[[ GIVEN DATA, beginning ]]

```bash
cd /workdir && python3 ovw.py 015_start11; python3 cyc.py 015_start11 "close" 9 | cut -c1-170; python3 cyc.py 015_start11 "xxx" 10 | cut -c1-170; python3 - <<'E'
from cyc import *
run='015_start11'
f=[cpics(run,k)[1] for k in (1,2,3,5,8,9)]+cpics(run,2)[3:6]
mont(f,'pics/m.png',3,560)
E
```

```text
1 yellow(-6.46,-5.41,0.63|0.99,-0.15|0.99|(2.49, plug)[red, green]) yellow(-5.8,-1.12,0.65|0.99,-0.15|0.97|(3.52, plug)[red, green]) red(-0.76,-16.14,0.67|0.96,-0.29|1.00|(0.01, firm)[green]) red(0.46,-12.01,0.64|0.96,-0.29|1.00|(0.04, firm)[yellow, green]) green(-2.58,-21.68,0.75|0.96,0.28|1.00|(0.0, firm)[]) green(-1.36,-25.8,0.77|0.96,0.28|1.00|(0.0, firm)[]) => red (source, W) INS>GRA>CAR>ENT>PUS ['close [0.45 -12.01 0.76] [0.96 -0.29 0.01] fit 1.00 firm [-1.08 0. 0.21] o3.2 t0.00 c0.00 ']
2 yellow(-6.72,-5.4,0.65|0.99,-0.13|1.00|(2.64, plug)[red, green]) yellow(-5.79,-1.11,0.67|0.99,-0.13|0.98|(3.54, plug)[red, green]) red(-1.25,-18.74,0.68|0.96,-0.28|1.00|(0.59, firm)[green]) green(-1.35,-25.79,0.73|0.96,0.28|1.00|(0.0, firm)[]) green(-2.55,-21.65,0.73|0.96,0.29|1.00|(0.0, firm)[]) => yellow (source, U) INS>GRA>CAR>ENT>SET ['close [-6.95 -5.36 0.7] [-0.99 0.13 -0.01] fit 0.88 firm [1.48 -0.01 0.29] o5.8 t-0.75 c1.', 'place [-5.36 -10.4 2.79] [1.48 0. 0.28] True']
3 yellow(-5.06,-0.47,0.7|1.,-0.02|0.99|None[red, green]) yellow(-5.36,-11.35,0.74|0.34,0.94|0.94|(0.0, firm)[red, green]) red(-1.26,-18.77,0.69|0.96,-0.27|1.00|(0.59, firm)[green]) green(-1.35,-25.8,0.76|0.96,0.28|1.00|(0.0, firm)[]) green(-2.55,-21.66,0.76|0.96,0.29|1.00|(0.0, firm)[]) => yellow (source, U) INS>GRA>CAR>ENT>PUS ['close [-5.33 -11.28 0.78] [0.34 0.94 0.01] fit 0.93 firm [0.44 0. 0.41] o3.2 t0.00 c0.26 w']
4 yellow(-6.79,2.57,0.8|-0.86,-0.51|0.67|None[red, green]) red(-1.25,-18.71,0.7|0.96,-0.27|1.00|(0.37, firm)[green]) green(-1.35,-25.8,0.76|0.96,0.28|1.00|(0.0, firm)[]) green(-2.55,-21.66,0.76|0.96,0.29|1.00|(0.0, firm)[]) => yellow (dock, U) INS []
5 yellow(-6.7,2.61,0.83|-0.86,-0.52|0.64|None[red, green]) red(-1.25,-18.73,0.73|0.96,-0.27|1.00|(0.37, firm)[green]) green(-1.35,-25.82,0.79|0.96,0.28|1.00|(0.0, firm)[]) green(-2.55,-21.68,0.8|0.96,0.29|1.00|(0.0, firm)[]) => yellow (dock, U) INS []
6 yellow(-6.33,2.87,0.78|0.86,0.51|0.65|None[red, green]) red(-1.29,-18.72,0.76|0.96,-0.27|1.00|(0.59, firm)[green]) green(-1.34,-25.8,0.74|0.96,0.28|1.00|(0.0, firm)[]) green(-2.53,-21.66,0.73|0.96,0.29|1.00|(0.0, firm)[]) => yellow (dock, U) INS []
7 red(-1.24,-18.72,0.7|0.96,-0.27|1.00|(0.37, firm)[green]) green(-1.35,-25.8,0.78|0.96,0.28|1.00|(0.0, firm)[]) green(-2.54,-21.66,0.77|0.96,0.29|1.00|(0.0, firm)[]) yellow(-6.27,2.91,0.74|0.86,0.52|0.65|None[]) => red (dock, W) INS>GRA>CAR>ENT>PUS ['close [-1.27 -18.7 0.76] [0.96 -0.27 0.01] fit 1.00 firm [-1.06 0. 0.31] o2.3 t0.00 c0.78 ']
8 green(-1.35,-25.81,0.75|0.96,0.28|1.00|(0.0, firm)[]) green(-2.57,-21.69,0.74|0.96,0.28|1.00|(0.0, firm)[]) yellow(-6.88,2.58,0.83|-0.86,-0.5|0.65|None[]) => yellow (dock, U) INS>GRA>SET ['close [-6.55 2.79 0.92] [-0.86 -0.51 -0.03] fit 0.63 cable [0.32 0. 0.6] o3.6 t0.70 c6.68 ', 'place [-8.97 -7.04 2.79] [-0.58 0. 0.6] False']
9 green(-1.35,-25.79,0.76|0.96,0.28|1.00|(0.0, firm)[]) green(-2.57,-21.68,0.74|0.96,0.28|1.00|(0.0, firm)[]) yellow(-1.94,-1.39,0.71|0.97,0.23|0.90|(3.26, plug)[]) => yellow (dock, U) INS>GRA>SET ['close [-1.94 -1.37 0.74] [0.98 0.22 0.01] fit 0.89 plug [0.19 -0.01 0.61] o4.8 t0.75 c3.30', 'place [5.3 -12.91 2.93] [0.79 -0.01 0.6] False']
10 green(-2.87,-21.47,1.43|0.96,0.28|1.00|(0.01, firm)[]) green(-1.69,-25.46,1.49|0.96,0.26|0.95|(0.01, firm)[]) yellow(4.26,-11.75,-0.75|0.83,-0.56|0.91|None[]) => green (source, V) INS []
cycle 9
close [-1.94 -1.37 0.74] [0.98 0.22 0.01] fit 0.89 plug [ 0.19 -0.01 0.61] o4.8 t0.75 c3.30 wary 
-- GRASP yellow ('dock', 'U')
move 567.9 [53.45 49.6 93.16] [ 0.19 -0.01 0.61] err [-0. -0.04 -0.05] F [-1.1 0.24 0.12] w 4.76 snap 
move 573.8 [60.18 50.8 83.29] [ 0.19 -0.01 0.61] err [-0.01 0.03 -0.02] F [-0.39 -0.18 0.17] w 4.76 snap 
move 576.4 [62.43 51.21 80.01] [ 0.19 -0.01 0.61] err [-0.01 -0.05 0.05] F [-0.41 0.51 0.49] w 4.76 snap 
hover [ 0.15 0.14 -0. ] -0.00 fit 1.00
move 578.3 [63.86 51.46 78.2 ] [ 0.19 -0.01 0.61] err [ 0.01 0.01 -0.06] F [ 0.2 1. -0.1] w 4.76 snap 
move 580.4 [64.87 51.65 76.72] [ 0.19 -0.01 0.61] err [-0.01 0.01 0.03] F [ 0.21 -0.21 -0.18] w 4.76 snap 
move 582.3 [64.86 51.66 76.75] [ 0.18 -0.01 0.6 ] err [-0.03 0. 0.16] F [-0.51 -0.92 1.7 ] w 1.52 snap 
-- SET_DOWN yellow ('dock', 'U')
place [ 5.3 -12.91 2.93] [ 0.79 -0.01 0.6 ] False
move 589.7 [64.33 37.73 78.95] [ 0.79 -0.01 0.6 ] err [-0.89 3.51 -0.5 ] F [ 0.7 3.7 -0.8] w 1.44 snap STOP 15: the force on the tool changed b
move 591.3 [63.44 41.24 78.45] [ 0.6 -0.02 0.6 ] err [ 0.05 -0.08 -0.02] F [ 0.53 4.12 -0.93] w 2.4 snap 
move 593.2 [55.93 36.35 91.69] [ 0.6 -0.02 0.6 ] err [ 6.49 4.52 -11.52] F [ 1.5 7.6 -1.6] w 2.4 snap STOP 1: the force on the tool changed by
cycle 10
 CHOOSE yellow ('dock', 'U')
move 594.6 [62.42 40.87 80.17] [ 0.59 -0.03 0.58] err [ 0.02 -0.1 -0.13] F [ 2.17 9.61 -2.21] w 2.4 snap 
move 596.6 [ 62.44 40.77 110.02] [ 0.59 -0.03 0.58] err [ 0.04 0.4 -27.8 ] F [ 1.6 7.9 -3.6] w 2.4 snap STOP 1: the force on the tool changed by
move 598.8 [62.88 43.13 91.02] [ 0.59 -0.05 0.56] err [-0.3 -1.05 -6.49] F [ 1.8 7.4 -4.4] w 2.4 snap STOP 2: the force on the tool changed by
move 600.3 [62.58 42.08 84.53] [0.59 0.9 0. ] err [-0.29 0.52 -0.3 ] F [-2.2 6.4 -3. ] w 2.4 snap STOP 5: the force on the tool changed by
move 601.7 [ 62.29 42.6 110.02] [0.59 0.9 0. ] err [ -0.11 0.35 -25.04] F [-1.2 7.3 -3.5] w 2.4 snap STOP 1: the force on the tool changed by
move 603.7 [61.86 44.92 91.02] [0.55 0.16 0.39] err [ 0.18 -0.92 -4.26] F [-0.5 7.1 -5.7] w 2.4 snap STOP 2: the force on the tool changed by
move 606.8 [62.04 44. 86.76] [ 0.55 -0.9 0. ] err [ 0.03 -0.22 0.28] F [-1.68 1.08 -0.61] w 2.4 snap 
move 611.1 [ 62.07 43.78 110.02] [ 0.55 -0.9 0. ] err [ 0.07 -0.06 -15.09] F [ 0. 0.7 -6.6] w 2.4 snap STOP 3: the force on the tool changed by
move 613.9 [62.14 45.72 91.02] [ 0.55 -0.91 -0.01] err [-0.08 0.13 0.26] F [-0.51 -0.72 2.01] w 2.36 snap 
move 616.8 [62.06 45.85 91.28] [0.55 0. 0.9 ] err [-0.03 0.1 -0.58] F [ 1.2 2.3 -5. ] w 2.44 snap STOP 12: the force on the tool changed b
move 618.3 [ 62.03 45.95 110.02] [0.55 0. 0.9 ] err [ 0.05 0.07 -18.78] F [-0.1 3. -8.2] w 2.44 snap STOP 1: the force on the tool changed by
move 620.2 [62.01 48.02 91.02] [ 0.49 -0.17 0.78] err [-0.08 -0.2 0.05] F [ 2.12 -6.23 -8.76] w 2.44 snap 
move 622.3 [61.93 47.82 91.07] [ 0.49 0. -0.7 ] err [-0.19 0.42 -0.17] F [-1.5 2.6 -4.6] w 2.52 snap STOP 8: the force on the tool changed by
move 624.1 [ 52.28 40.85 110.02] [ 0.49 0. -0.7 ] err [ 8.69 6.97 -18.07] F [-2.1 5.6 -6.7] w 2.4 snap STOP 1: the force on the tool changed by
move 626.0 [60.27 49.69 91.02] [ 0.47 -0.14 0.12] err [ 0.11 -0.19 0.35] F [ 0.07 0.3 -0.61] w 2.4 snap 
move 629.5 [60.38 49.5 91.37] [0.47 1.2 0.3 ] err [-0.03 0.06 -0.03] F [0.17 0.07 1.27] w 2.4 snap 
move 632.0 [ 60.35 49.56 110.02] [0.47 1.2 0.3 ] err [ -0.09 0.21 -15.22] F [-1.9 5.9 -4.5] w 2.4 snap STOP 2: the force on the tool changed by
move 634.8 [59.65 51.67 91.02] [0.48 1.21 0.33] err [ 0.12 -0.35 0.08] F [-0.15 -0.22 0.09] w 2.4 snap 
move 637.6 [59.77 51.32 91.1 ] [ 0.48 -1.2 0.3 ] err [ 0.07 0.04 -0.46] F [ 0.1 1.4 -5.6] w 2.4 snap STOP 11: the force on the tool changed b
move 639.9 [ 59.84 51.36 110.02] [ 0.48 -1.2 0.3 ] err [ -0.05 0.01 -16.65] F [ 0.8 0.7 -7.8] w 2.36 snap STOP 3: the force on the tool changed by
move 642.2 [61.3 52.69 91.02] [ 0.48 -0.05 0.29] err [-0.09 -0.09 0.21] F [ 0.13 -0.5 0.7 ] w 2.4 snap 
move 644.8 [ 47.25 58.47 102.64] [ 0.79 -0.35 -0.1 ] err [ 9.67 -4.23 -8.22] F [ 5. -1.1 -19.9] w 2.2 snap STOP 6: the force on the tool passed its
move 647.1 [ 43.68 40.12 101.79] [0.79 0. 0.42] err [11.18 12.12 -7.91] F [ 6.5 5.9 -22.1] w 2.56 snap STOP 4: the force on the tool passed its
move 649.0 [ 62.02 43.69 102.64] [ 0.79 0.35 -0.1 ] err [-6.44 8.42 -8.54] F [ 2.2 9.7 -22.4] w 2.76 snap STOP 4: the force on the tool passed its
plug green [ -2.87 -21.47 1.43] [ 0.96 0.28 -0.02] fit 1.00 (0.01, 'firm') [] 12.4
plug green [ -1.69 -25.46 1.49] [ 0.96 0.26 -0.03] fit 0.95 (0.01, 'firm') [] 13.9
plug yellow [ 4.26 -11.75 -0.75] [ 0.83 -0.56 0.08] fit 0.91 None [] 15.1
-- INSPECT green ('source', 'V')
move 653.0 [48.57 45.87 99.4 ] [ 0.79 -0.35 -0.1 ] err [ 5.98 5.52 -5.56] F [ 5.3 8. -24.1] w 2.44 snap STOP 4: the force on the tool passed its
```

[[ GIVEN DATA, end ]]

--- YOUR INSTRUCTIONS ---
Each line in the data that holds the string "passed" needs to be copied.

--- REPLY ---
move 644.8 [ 47.25 58.47 102.64] [ 0.79 -0.35 -0.1 ] err [ 9.67 -4.23 -8.22] F [ 5. -1.1 -19.9] w 2.2 snap STOP 6: the force on the tool passed its
move 647.1 [ 43.68 40.12 101.79] [0.79 0. 0.42] err [11.18 12.12 -7.91] F [ 6.5 5.9 -22.1] w 2.56 snap STOP 4: the force on the tool passed its
move 649.0 [ 62.02 43.69 102.64] [ 0.79 0.35 -0.1 ] err [-6.44 8.42 -8.54] F [ 2.2 9.7 -22.4] w 2.76 snap STOP 4: the force on the tool passed its
move 653.0 [48.57 45.87 99.4 ] [ 0.79 -0.35 -0.1 ] err [ 5.98 5.52 -5.56] F [ 5.3 8. -24.1] w 2.44 snap STOP 4: the force on the tool passed its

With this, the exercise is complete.